Rich Felker wrote:

Whether it's possible to support all combinations efficiently, I don't
know. The OpenType system is very poorly designed from what I can
tell. In the Tibetan fonts I've examined, rather than just saying
"character U+0F62 needs to use an alternate glyph when followed by any
of {list here} combining characters", there are individual ligature
combination tables for each pairing. Whether this is just lack of
understanding on the font designer's part or fundamental limitations
of OpenType, I'm not sure.

Although you can build Tibetan stacks using contextual substitutions
I've found through trial and error that it is generally much more efficient to have pre-composed consonant stacks and simple (non-contextual) GSUB lookups.

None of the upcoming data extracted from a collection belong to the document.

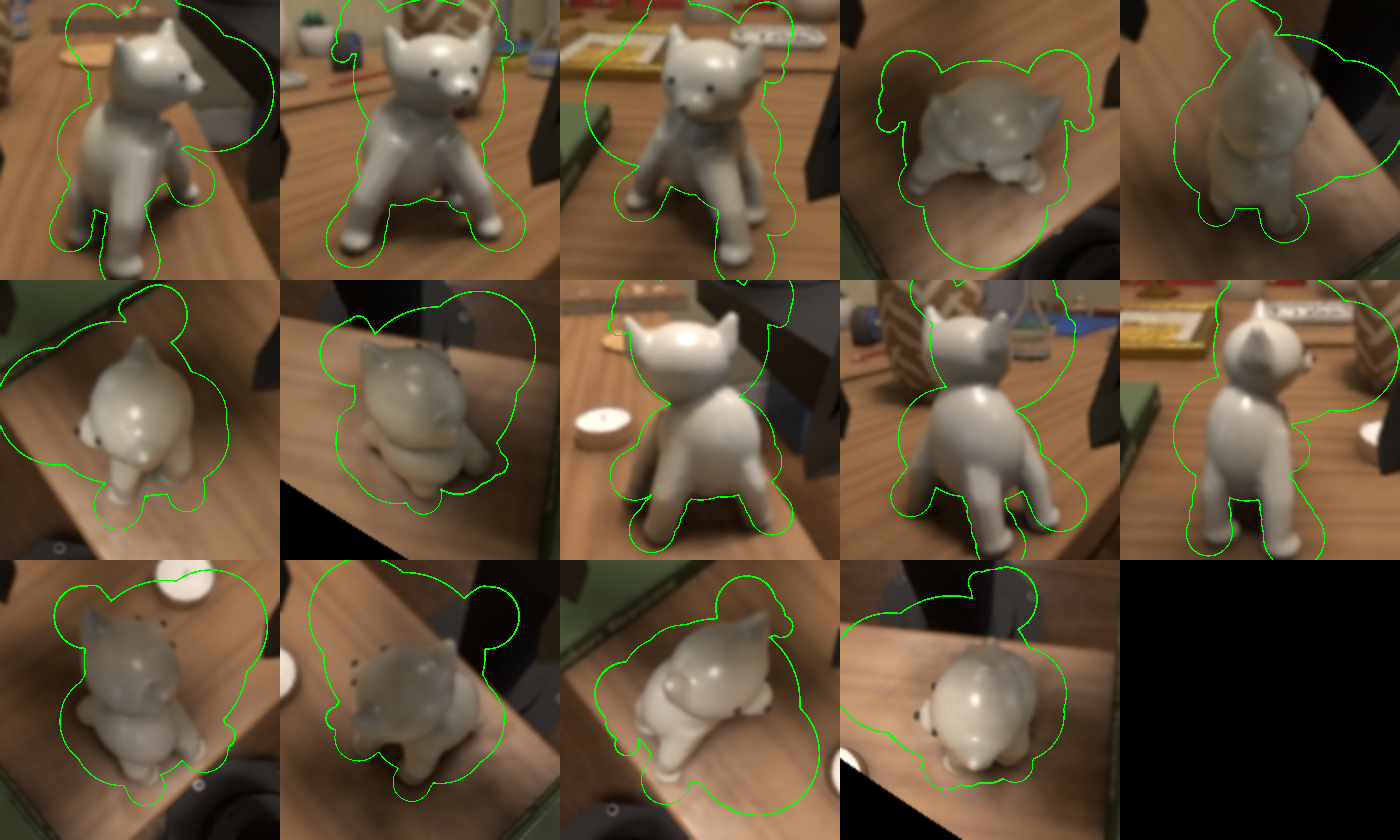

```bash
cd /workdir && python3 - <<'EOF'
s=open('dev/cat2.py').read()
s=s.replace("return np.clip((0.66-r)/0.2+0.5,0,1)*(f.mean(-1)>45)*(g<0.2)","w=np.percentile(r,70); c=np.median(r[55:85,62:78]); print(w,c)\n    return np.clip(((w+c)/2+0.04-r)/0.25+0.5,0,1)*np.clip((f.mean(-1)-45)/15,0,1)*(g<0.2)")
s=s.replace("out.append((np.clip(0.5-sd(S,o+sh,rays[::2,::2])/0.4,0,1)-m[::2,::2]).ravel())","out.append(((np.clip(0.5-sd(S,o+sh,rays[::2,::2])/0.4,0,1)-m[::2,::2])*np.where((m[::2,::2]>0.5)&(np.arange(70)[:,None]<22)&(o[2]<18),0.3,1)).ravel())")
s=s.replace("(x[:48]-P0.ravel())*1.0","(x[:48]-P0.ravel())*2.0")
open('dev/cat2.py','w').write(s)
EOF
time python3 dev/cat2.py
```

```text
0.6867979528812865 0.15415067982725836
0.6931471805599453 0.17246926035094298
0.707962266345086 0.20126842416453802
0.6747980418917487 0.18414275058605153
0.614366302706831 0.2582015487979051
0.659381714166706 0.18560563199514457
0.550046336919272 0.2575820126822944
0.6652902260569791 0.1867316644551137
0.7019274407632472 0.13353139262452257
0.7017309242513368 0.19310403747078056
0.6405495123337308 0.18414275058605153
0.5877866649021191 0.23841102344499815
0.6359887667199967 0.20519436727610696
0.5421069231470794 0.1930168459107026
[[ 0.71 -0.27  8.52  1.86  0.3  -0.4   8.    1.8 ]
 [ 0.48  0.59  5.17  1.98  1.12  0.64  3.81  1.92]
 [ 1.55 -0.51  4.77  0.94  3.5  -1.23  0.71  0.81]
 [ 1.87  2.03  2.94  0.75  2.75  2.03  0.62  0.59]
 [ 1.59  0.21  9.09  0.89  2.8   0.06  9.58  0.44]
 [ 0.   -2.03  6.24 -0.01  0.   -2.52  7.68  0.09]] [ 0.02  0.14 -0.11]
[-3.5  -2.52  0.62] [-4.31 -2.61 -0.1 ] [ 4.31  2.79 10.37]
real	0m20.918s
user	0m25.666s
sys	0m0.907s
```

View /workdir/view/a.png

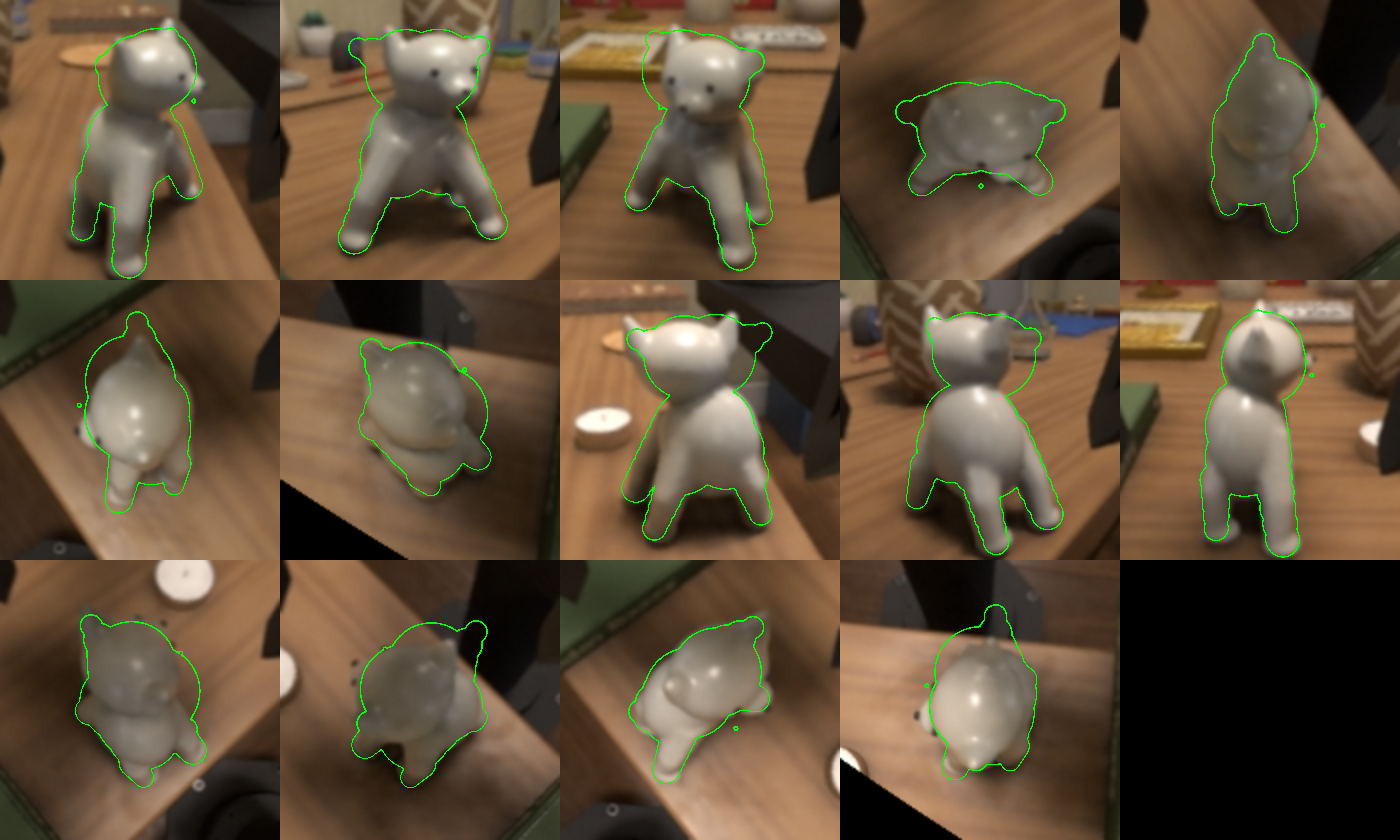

You will probably still need some contextual lookups for vowel marks and for a few variant forms of stacks - especially in cursive style Tibetan - but having a lot of contextual substitution lookups in a Tibetan font seems to slow everything to a crawl especially with long documents.

Since existing elements in a Tibetan stack usually need to get smaller as additional elements are added to the stack, building stacks at run time (rather than having pre-composed ligatures) inevitably involves a lot of complex contextual substitution. IMO these are best used sparingly with existing OT rendering engines.

A downside of this is that a font needs to contain a lot of glyphs for comprehensive support of Tibetan script.